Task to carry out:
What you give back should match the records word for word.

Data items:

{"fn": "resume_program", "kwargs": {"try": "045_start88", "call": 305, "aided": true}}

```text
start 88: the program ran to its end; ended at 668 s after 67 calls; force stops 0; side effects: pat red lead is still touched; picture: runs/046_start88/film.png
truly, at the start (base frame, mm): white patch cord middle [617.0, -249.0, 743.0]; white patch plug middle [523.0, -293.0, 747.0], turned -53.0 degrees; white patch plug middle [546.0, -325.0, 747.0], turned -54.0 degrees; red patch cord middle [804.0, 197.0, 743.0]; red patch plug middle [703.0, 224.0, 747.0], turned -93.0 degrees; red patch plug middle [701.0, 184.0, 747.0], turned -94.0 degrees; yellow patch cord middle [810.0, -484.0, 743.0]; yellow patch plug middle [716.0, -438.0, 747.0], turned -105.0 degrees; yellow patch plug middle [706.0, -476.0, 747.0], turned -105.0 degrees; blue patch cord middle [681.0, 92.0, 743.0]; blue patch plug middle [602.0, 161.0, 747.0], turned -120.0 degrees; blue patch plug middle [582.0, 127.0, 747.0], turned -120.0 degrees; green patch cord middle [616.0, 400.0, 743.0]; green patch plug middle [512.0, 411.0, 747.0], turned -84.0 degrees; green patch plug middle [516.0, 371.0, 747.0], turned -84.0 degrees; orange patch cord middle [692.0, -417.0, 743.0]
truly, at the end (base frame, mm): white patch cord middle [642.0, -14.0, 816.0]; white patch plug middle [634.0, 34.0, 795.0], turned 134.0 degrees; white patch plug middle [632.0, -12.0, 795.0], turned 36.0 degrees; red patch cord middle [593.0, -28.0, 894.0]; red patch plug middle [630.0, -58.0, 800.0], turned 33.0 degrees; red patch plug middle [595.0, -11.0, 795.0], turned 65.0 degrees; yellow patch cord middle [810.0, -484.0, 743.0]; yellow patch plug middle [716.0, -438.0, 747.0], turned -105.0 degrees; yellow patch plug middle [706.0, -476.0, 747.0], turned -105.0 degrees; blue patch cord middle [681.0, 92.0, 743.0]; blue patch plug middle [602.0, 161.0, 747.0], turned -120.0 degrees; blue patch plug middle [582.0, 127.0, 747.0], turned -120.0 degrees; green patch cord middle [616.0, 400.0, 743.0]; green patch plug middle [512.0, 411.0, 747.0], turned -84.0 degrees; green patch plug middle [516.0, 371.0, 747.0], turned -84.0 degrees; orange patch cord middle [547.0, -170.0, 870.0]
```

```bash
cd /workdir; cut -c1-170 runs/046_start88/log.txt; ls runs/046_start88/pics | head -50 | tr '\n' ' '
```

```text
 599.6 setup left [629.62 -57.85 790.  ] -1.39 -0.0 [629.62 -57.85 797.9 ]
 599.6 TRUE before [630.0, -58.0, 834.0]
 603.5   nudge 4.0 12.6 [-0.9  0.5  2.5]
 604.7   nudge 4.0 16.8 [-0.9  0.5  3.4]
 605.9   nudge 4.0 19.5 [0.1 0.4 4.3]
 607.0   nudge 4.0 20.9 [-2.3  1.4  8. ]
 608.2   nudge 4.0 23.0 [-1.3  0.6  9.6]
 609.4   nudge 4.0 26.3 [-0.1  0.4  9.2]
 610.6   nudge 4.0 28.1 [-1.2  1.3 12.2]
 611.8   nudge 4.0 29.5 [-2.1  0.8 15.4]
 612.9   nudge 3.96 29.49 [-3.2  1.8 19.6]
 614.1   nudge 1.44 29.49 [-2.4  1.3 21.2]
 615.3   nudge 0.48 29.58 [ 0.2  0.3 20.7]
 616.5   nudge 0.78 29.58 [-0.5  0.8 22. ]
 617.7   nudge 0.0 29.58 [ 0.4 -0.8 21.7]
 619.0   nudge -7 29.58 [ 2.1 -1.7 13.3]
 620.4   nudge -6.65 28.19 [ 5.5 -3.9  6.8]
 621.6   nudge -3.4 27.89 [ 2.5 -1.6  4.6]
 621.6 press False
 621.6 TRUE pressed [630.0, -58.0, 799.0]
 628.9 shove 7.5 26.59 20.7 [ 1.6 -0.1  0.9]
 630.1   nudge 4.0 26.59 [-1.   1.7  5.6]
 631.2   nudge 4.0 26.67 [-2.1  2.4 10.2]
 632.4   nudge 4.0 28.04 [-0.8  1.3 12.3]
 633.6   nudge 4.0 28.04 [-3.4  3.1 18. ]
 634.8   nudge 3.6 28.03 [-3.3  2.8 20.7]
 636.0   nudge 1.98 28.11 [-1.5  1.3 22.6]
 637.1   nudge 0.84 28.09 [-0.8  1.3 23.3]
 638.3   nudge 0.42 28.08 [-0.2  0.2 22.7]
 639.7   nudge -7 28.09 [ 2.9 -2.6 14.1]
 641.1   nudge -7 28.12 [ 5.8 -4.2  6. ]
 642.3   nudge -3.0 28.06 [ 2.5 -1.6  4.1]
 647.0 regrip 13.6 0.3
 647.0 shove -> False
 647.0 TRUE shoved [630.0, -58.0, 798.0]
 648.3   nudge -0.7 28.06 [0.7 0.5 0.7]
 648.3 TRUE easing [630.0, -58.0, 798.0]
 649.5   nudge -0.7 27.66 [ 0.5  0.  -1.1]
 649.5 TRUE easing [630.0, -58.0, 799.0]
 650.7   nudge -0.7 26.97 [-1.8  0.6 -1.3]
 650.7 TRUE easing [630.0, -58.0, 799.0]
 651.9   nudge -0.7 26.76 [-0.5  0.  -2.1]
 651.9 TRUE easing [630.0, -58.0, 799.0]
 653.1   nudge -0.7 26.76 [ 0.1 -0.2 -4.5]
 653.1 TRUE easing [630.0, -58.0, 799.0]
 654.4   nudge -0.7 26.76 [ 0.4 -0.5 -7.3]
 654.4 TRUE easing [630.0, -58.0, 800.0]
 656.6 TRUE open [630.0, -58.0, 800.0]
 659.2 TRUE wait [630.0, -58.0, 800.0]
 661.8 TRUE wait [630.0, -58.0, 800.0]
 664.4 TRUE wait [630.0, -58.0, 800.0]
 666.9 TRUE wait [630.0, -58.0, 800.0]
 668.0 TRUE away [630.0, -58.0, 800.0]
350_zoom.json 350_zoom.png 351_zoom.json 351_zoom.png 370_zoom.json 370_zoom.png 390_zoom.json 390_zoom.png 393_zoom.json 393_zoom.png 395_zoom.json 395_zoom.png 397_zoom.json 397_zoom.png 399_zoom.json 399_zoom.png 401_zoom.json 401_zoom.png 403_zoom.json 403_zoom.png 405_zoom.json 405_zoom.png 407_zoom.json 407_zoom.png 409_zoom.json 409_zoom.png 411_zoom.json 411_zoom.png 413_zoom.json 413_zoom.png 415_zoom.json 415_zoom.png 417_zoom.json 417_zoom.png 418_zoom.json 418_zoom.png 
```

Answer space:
{"fn": "resume_program", "kwargs": {"try": "045_start88", "call": 305, "aided": true}}

```text
start 88: the program ran to its end; ended at 668 s after 67 calls; force stops 0; side effects: pat red lead is still touched; picture: runs/046_start88/film.png
truly, at the start (base frame, mm): white patch cord middle [617.0, -249.0, 743.0]; white patch plug middle [523.0, -293.0, 747.0], turned -53.0 degrees; white patch plug middle [546.0, -325.0, 747.0], turned -54.0 degrees; red patch cord middle [804.0, 197.0, 743.0]; red patch plug middle [703.0, 224.0, 747.0], turned -93.0 degrees; red patch plug middle [701.0, 184.0, 747.0], turned -94.0 degrees; yellow patch cord middle [810.0, -484.0, 743.0]; yellow patch plug middle [716.0, -438.0, 747.0], turned -105.0 degrees; yellow patch plug middle [706.0, -476.0, 747.0], turned -105.0 degrees; blue patch cord middle [681.0, 92.0, 743.0]; blue patch plug middle [602.0, 161.0, 747.0], turned -120.0 degrees; blue patch plug middle [582.0, 127.0, 747.0], turned -120.0 degrees; green patch cord middle [616.0, 400.0, 743.0]; green patch plug middle [512.0, 411.0, 747.0], turned -84.0 degrees; green patch plug middle [516.0, 371.0, 747.0], turned -84.0 degrees; orange patch cord middle [692.0, -417.0, 743.0]
truly, at the end (base frame, mm): white patch cord middle [642.0, -14.0, 816.0]; white patch plug middle [634.0, 34.0, 795.0], turned 134.0 degrees; white patch plug middle [632.0, -12.0, 795.0], turned 36.0 degrees; red patch cord middle [593.0, -28.0, 894.0]; red patch plug middle [630.0, -58.0, 800.0], turned 33.0 degrees; red patch plug middle [595.0, -11.0, 795.0], turned 65.0 degrees; yellow patch cord middle [810.0, -484.0, 743.0]; yellow patch plug middle [716.0, -438.0, 747.0], turned -105.0 degrees; yellow patch plug middle [706.0, -476.0, 747.0], turned -105.0 degrees; blue patch cord middle [681.0, 92.0, 743.0]; blue patch plug middle [602.0, 161.0, 747.0], turned -120.0 degrees; blue patch plug middle [582.0, 127.0, 747.0], turned -120.0 degrees; green patch cord middle [616.0, 400.0, 743.0]; green patch plug middle [512.0, 411.0, 747.0], turned -84.0 degrees; green patch plug middle [516.0, 371.0, 747.0], turned -84.0 degrees; orange patch cord middle [547.0, -170.0, 870.0]
```

```bash
cd /workdir; cut -c1-170 runs/046_start88/log.txt; ls runs/046_start88/pics | head -50 | tr '\n' ' '
```

```text
 599.6 setup left [629.62 -57.85 790.  ] -1.39 -0.0 [629.62 -57.85 797.9 ]
 599.6 TRUE before [630.0, -58.0, 834.0]
 603.5   nudge 4.0 12.6 [-0.9  0.5  2.5]
 604.7   nudge 4.0 16.8 [-0.9  0.5  3.4]
 605.9   nudge 4.0 19.5 [0.1 0.4 4.3]
 607.0   nudge 4.0 20.9 [-2.3  1.4  8. ]
 608.2   nudge 4.0 23.0 [-1.3  0.6  9.6]
 609.4   nudge 4.0 26.3 [-0.1  0.4  9.2]
 610.6   nudge 4.0 28.1 [-1.2  1.3 12.2]
 611.8   nudge 4.0 29.5 [-2.1  0.8 15.4]
 612.9   nudge 3.96 29.49 [-3.2  1.8 19.6]
 614.1   nudge 1.44 29.49 [-2.4  1.3 21.2]
 615.3   nudge 0.48 29.58 [ 0.2  0.3 20.7]
 616.5   nudge 0.78 29.58 [-0.5  0.8 22. ]
 617.7   nudge 0.0 29.58 [ 0.4 -0.8 21.7]
 619.0   nudge -7 29.58 [ 2.1 -1.7 13.3]
 620.4   nudge -6.65 28.19 [ 5.5 -3.9  6.8]
 621.6   nudge -3.4 27.89 [ 2.5 -1.6  4.6]
 621.6 press False
 621.6 TRUE pressed [630.0, -58.0, 799.0]
 628.9 shove 7.5 26.59 20.7 [ 1.6 -0.1  0.9]
 630.1   nudge 4.0 26.59 [-1.   1.7  5.6]
 631.2   nudge 4.0 26.67 [-2.1  2.4 10.2]
 632.4   nudge 4.0 28.04 [-0.8  1.3 12.3]
 633.6   nudge 4.0 28.04 [-3.4  3.1 18. ]
 634.8   nudge 3.6 28.03 [-3.3  2.8 20.7]
 636.0   nudge 1.98 28.11 [-1.5  1.3 22.6]
 637.1   nudge 0.84 28.09 [-0.8  1.3 23.3]
 638.3   nudge 0.42 28.08 [-0.2  0.2 22.7]
 639.7   nudge -7 28.09 [ 2.9 -2.6 14.1]
 641.1   nudge -7 28.12 [ 5.8 -4.2  6. ]
 642.3   nudge -3.0 28.06 [ 2.5 -1.6  4.1]
 647.0 regrip 13.6 0.3
 647.0 shove -> False
 647.0 TRUE shoved [630.0, -58.0, 798.0]
 648.3   nudge -0.7 28.06 [0.7 0.5 0.7]
 648.3 TRUE easing [630.0, -58.0, 798.0]
 649.5   nudge -0.7 27.66 [ 0.5  0.  -1.1]
 649.5 TRUE easing [630.0, -58.0, 799.0]
 650.7   nudge -0.7 26.97 [-1.8  0.6 -1.3]
 650.7 TRUE easing [630.0, -58.0, 799.0]
 651.9   nudge -0.7 26.76 [-0.5  0.  -2.1]
 651.9 TRUE easing [630.0, -58.0, 799.0]
 653.1   nudge -0.7 26.76 [ 0.1 -0.2 -4.5]
 653.1 TRUE easing [630.0, -58.0, 799.0]
 654.4   nudge -0.7 26.76 [ 0.4 -0.5 -7.3]
 654.4 TRUE easing [630.0, -58.0, 800.0]
 656.6 TRUE open [630.0, -58.0, 800.0]
 659.2 TRUE wait [630.0, -58.0, 800.0]
 661.8 TRUE wait [630.0, -58.0, 800.0]
 664.4 TRUE wait [630.0, -58.0, 800.0]
 666.9 TRUE wait [630.0, -58.0, 800.0]
 668.0 TRUE away [630.0, -58.0, 800.0]
350_zoom.json 350_zoom.png 351_zoom.json 351_zoom.png 370_zoom.json 370_zoom.png 390_zoom.json 390_zoom.png 393_zoom.json 393_zoom.png 395_zoom.json 395_zoom.png 397_zoom.json 397_zoom.png 399_zoom.json 399_zoom.png 401_zoom.json 401_zoom.png 403_zoom.json 403_zoom.png 405_zoom.json 405_zoom.png 407_zoom.json 407_zoom.png 409_zoom.json 409_zoom.png 411_zoom.json 411_zoom.png 413_zoom.json 413_zoom.png 415_zoom.json 415_zoom.png 417_zoom.json 417_zoom.png 418_zoom.json 418_zoom.png 
```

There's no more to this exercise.